Demás está decir que, desde hace por lo menos un año, gracias a los comentarios epistolares de Tomatis, Pichón está al tanto de la existencia de la novela. Muchas horas en París las ha llenado especulando sobre la identidad posible del autor, sobre la probabilidad de que existan en la ciudad o en el país, o donde fuese, otras copias polvorientas guardadas en el fondo de un ropero o de una valija, e incluso algún sobreviviente de la época capaz de aportar su testimonio para aclarar el misterio. A los pocos días de llegar a la ciudad, durante una conversación con Tomatis, el tema fue tratado en detalle y se pusieron de acuerdo para ir, gracias a la intervención diplomática de Soldi y gracias también a sus medios de transporte puestos a disposición por su padre, hasta Rincón Norte, para visitar la casa de Washington que hacía tanto tiempo que Pichón no veía, y echarle de paso una ojeada al dactilograma.
Y, justamente, eso es lo que han hecho durante el día transcurrido.
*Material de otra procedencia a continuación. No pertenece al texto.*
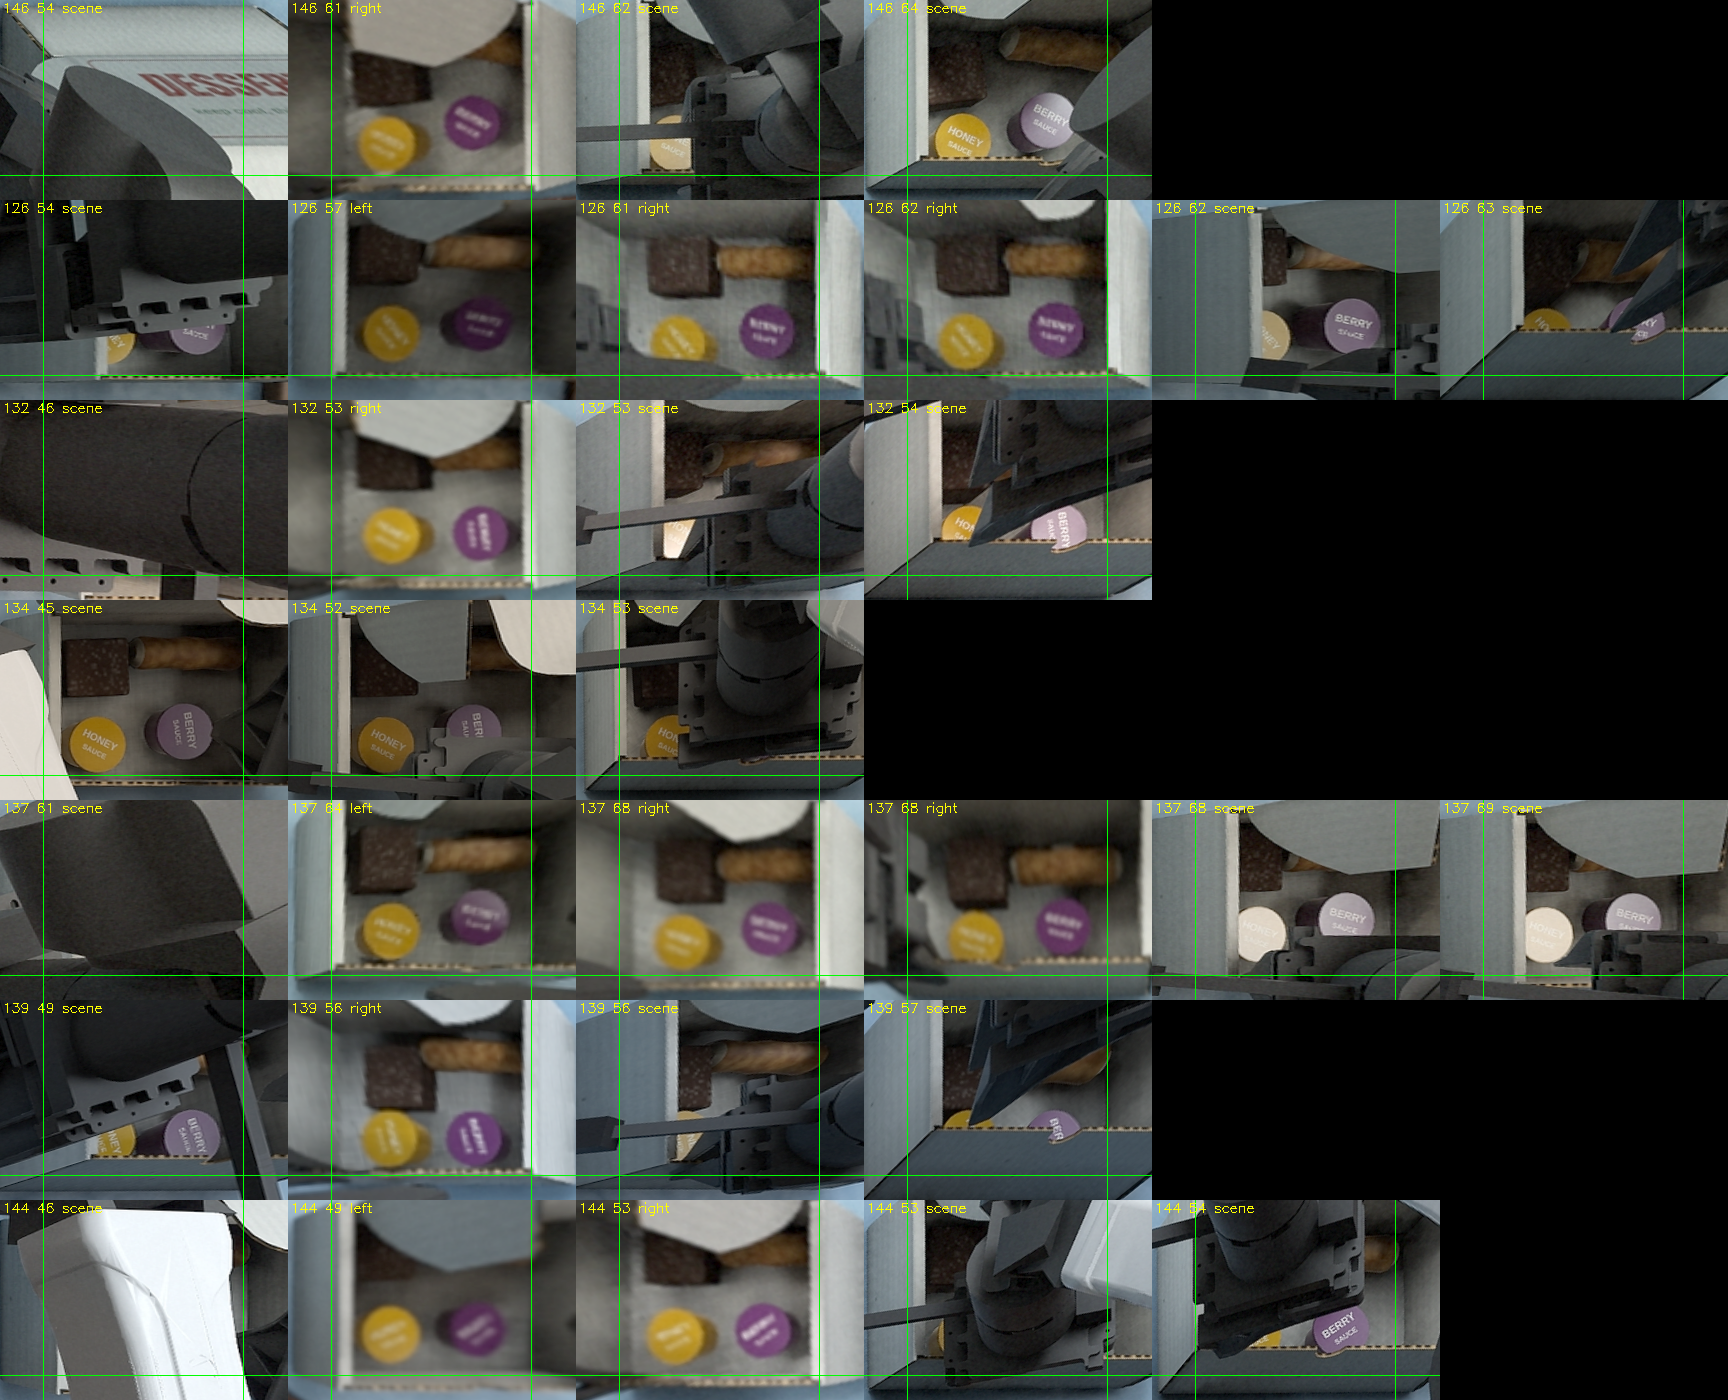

Soldi había prometido llevarlos en auto, pero al día siguiente nomás de programar el viaje, lo llamó a Tomatis para proponerle, si él y Pichón estaban de acuerdo, ir a lo de Washington no en auto por el camino de la costa, sino en lancha por el río. De modo que esa mañana, a eso de las diez, cuando el calor ha comenzado a apretar a decir verdad, se han encontrado en la entrada del Yacht Club, del otro lado de la laguna, Tomatis, Pichón, Alicia y el Francesito, como lo llaman en la ciudad sus nuevos amigos al hijo de Pichón, y Soldi y el tripulante de la lancha que ya estaban esperándolos desde hacía un rato. Bajo unos eucaliptos plantados cerca de la orilla, la lancha del padre de Soldi, " La Rubita ", ha estado también esperándolos, por decirlo de algún modo, balanceándose con la cadencia plácida, en la mañana ardiente y sin viento, de la corriente, proa hacia la tierra, y ya desembarazada por el tripulante de la lona que la protegía. La lancha es blanca, limpia, amplia, con su cabina en el medio y en la popa la cubierta protegida del sol por un toldo a rayas blancas y verdes; en la heladera encastrada en el rincón exiguo de la cabina que sirve de cocina, Pichón, Soldi y el tripulante han acomodado todo lo necesario para un picnic, fruta, huevos duros, queso, jamón, agua, gaseosas, sardinas, cerveza en lata, y después de distribuirse en las banquetas de la cubierta, bajo el toldo rayado, han esperado, con una excitación leve a causa del paso del suelo firme a la movilidad del agua, que la lancha zarpe, haciendo sacudir, mediante las ondas que generaba a medida que avanzaba maniobrando despacio, y que se renovaban constantemente, las hileras de embarcaciones amarradas a la orilla, fantasmales, informes y ciegas bajo la lona que las envolvía.